When performing, freshman Dane Jennings refers to himself as Seize Fire, a name that fits the pyrocentric theme of his first EP Prometheus. Approaching his second year of rapping, Jennings recorded the five-song album at Blue Sky Studios in Delmar, N.Y. near his hometown of Schenectady after deciding to “take it to the next level.”
“I’ve sold every CD that I’ve printed so far,” Jennings said. Every CD – that is, a total of three. But Jennings plans to produce a full-length album this summer.
What began as a continuation of his musical talents – he plays both piano and percussion instruments – spitting rhymes is now an almost full-time passion for Jennings. His songs vary from electronic piano, like the beats in “A Minor Subplot” to the cerebral rap found in songs like “Tempershock.”
Some songs Seize Fire puts together alone, but others are a collaboration between him and junior Josh Bauscher, or Dark Star. Jennings said that the consistency of Bauscher’s style balances his “more erratic” style, boasting about the over-300 hits received on the Seize Fire vs. Dark Star SoundCloud song “Lionheart” on which they spit, “What matters is what you do when you’re done saying what you’re saying. Easy to see the world, so it’s hard to go out and change it. I’m stuck in a state of restless complacence.”
Jennings writes based on “powerful experiences, positive or negative,” adding that “Everyone has things that make them angry and I think that a healthy way of dealing with that is writing music.” Like most performers, he admits that “in retrospect my early stuff wasn’t that good.”
“I’m always writing. I'm always practicing piano and practicing raps, writing new raps. I perform at Muddy Waters maybe every other week, just to keep it up and get myself out there,” he said.
Because of his musical upbringing, Jennings is used to performing: He formed the alt-rock band Mental Trigger that lasted through his senior year of high school, and has had his share of piano recitals through his adolescent years. At Geneseo, he plays piano for the jazz ensemble.
One of his most stirring musical experiences was Lollapalooza 2011; it was so moving that he still sports a tattered wristband to signify the memory of camping all night out to see Eminem where he had the “best seats in the house.”
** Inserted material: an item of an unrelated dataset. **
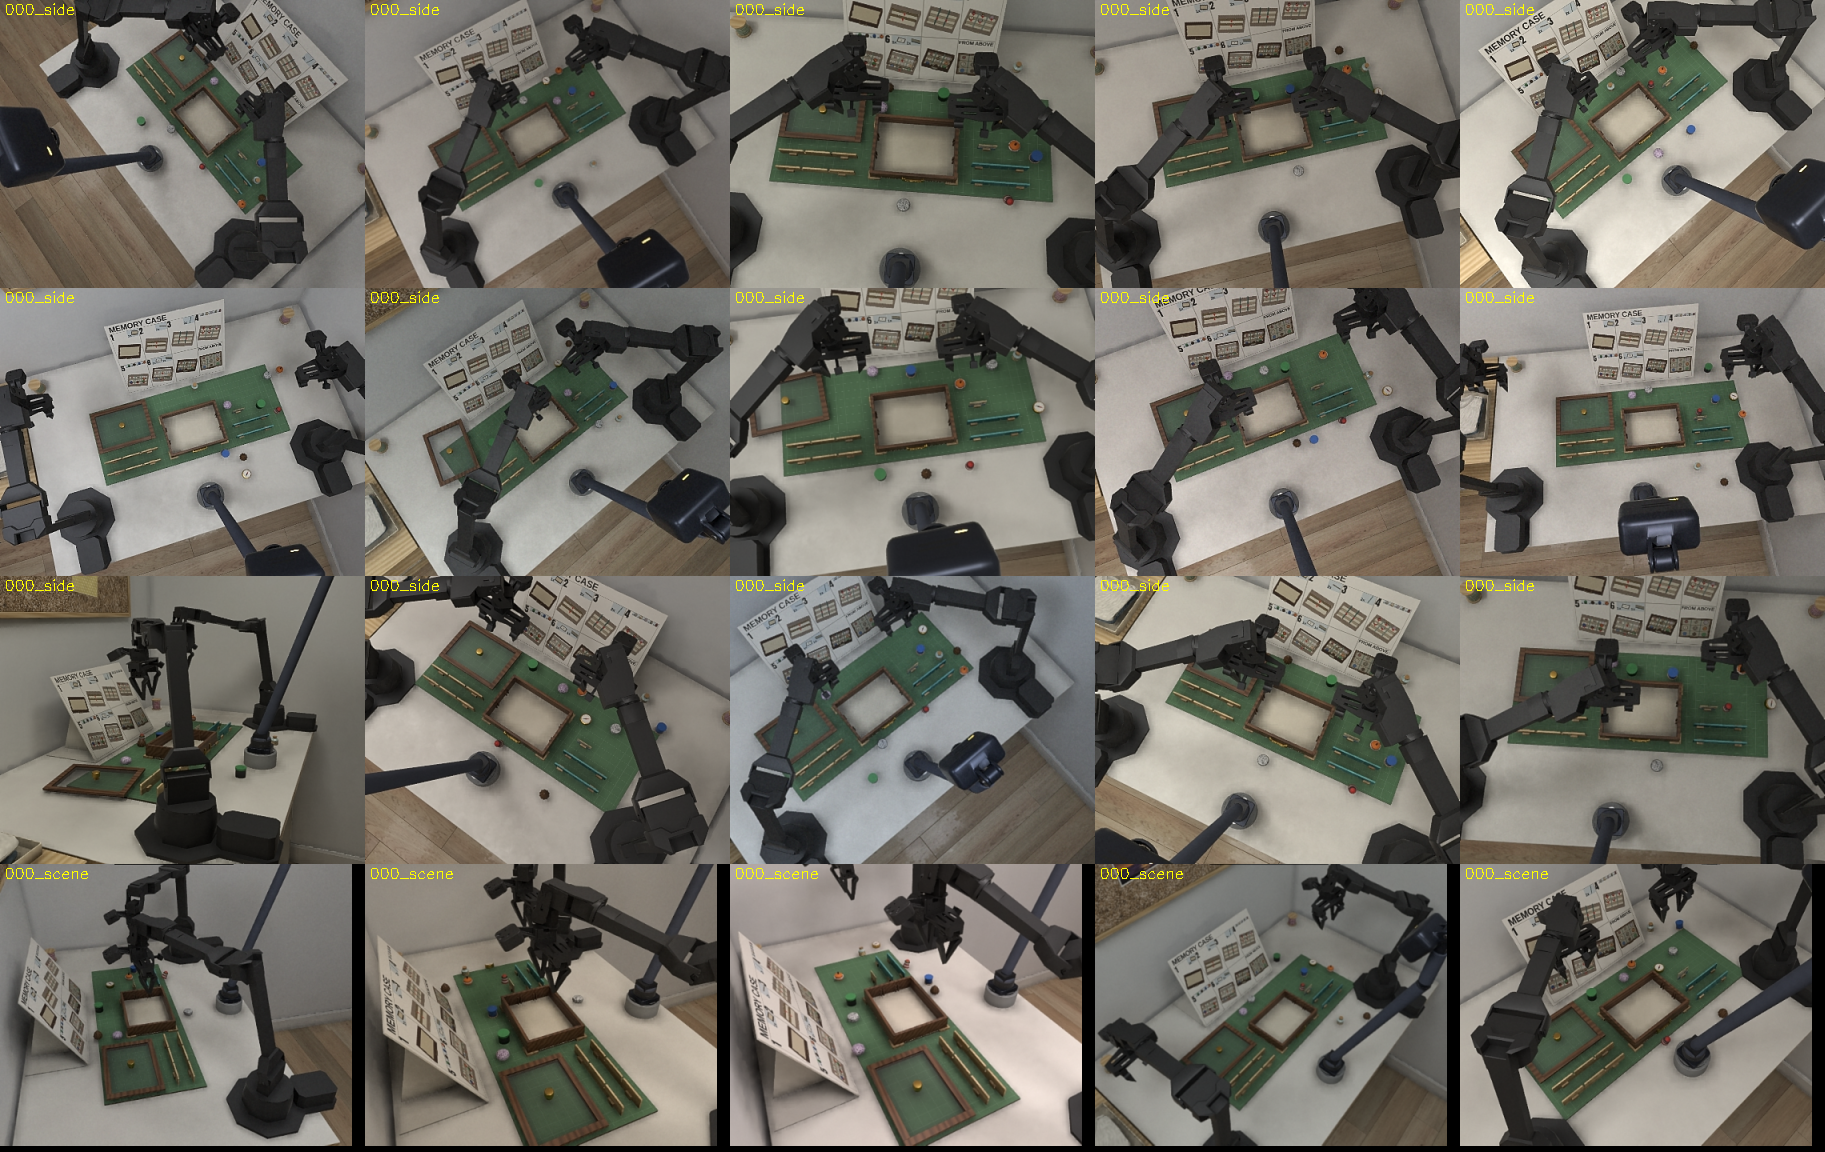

“The energy that he put into the performance – he does very few a year – and I was just such a part of this, it was inspiring and powerful,” Jennings said.
Everyone knows Eminem, but Jennings admits that he doesn’t listen to much mainstream rap – “Pitbull rapping doesn’t do anything for me” – and that finding worthy rap artists takes a bit of digging. Jennings is one of a few students at the college who had heard of Spring Concert opener Aesop Rock; in fact, he’s a big fan.
“He has some of the best rhythm of any rapper alive,” Jennings said, adding that one of his favorite Aesop Rock lyrics appears in the song “Zero Dark Thirty”: “Kick the same bucket like Chinatown turtles.”
It’s lines like these that Jennings aims to mimic, as his writing has varied from a focus on wordplay to purely flow. He said that he “can’t see my life without playing music, without performing and writing, to some degree.”
Ideally, Jennings said, he would “make it.” But he understands the naiveté of this ambition: “It’s just so hard to make money; even incredible musicians can’t make money in the music industry. But I’m hopeful.”